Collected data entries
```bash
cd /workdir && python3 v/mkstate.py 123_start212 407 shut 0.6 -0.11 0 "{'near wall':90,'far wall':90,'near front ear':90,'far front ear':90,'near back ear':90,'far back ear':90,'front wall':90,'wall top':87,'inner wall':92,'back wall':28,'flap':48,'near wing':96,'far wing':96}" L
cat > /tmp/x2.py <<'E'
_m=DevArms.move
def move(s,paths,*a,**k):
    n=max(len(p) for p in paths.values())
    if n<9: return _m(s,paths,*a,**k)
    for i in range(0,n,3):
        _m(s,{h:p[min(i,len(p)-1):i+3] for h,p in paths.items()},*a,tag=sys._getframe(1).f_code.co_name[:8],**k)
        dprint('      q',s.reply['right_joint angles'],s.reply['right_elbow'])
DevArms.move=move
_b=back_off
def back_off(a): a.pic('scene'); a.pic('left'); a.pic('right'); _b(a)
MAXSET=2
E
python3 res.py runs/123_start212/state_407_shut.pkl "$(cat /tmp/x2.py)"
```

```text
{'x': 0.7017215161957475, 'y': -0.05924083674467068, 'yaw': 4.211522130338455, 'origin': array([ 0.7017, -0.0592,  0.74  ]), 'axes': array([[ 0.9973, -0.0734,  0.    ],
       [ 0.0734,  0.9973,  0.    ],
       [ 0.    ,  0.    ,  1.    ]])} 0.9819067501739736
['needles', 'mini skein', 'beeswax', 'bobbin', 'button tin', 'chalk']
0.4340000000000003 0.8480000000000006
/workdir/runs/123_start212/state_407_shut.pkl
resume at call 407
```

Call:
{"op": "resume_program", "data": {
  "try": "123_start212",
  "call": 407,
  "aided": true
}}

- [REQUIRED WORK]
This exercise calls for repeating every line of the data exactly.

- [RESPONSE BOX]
```bash
cd /workdir && python3 v/mkstate.py 123_start212 407 shut 0.6 -0.11 0 "{'near wall':90,'far wall':90,'near front ear':90,'far front ear':90,'near back ear':90,'far back ear':90,'front wall':90,'wall top':87,'inner wall':92,'back wall':28,'flap':48,'near wing':96,'far wing':96}" L
cat > /tmp/x2.py <<'E'
_m=DevArms.move
def move(s,paths,*a,**k):
    n=max(len(p) for p in paths.values())
    if n<9: return _m(s,paths,*a,**k)
    for i in range(0,n,3):
        _m(s,{h:p[min(i,len(p)-1):i+3] for h,p in paths.items()},*a,tag=sys._getframe(1).f_code.co_name[:8],**k)
        dprint('      q',s.reply['right_joint angles'],s.reply['right_elbow'])
DevArms.move=move
_b=back_off
def back_off(a): a.pic('scene'); a.pic('left'); a.pic('right'); _b(a)
MAXSET=2
E
python3 res.py runs/123_start212/state_407_shut.pkl "$(cat /tmp/x2.py)"
```

```text
{'x': 0.7017215161957475, 'y': -0.05924083674467068, 'yaw': 4.211522130338455, 'origin': array([ 0.7017, -0.0592,  0.74  ]), 'axes': array([[ 0.9973, -0.0734,  0.    ],
       [ 0.0734,  0.9973,  0.    ],
       [ 0.    ,  0.    ,  1.    ]])} 0.9819067501739736
['needles', 'mini skein', 'beeswax', 'bobbin', 'button tin', 'chalk']
0.4340000000000003 0.8480000000000006
/workdir/runs/123_start212/state_407_shut.pkl
resume at call 407
```

Call:
{"op": "resume_program", "data": {
  "try": "123_start212",
  "call": 407,
  "aided": true
}}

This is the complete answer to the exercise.